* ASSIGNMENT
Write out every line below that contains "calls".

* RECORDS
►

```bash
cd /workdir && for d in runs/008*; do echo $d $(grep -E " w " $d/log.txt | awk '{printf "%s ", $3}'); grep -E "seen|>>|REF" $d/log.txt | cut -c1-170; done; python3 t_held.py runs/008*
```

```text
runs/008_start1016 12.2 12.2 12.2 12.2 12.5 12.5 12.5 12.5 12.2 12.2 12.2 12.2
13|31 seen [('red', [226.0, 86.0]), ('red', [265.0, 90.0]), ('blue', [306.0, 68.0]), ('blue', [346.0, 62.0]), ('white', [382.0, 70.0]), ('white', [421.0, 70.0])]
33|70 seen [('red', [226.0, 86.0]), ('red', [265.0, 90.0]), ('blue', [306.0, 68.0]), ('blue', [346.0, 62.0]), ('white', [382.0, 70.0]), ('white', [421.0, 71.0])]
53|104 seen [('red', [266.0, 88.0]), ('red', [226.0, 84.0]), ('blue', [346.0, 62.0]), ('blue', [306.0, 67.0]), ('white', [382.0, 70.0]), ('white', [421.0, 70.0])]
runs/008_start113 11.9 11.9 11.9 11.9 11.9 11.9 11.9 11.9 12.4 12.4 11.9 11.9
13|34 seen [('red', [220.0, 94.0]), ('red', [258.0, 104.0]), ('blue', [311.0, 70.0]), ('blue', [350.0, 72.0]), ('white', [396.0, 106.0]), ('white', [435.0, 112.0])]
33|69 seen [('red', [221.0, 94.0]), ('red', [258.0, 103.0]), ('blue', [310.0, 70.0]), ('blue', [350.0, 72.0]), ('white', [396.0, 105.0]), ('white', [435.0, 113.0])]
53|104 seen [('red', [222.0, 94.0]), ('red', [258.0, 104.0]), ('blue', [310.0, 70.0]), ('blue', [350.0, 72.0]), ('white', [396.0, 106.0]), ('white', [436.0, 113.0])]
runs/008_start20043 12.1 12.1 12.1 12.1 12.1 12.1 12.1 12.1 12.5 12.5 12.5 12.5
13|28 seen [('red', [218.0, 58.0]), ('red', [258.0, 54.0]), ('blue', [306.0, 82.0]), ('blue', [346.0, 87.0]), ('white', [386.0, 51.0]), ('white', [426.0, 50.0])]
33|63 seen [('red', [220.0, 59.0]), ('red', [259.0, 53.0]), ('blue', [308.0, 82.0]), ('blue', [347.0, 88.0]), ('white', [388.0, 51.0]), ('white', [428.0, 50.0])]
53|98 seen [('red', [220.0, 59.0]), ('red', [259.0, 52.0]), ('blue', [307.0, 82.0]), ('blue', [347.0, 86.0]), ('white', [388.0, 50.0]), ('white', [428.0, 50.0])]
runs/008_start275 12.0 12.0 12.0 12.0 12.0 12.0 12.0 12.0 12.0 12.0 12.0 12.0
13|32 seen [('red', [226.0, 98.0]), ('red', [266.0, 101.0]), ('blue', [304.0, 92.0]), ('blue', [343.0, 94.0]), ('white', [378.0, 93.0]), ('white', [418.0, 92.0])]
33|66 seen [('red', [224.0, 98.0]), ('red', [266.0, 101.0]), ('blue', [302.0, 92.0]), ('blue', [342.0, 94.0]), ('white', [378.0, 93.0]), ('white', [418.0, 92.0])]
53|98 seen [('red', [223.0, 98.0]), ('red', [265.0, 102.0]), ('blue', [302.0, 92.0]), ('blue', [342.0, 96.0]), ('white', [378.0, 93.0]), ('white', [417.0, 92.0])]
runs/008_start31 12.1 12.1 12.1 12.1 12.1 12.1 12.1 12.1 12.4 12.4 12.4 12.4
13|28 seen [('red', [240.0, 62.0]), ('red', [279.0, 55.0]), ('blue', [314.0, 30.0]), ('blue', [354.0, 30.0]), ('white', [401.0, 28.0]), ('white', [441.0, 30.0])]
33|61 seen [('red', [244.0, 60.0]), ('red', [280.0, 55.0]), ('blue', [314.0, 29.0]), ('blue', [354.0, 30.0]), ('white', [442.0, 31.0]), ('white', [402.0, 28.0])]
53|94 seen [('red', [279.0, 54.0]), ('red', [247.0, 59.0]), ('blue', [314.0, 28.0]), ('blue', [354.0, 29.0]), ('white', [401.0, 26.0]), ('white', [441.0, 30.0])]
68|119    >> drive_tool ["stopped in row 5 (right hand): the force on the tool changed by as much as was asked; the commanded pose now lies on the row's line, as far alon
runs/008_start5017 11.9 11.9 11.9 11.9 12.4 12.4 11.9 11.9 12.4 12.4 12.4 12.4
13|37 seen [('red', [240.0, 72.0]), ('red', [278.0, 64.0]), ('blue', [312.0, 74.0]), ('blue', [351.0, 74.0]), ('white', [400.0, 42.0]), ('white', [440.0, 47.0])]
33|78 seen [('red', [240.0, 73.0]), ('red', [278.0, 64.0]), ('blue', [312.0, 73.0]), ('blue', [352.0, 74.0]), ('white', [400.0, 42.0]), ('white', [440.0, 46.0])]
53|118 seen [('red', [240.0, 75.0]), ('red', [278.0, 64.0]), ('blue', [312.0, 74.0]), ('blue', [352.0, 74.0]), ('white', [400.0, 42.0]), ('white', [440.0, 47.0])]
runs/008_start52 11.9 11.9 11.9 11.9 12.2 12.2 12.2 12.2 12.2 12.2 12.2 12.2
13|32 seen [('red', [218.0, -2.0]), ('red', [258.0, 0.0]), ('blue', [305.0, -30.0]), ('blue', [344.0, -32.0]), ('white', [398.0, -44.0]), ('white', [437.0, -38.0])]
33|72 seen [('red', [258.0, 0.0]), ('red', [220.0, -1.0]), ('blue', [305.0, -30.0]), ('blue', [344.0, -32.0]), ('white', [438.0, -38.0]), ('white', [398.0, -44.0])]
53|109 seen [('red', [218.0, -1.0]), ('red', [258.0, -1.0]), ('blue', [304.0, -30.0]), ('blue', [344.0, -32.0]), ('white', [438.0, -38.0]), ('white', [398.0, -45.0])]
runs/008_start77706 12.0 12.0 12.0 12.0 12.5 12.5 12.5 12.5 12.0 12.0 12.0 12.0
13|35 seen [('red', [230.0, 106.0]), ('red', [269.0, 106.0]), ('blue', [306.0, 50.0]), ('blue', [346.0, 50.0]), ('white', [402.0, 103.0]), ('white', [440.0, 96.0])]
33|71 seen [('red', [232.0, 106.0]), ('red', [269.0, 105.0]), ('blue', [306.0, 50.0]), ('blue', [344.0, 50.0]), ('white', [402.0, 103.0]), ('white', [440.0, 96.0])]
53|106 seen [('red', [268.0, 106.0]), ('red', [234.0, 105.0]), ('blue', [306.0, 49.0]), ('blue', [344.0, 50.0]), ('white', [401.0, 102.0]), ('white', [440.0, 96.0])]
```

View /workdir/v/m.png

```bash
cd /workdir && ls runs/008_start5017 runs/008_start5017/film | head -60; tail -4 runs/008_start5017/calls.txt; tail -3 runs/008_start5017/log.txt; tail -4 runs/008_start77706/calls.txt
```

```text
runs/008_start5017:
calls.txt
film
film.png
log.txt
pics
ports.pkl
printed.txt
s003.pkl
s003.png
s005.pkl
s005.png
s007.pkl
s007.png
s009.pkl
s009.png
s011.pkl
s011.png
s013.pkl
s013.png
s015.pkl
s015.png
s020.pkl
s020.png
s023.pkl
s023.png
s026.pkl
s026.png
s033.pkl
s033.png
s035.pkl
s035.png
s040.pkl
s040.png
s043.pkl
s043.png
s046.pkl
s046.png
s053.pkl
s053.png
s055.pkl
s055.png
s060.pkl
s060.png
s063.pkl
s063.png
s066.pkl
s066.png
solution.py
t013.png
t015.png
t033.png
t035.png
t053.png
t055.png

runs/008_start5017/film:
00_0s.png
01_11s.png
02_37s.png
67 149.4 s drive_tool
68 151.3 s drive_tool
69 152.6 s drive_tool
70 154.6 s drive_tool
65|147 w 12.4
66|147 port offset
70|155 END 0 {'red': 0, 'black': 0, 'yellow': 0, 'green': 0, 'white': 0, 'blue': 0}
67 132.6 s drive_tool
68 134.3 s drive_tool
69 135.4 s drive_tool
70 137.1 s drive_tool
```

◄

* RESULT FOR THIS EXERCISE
cd /workdir && ls runs/008_start5017 runs/008_start5017/film | head -60; tail -4 runs/008_start5017/calls.txt; tail -3 runs/008_start5017/log.txt; tail -4 runs/008_start77706/calls.txt
calls.txt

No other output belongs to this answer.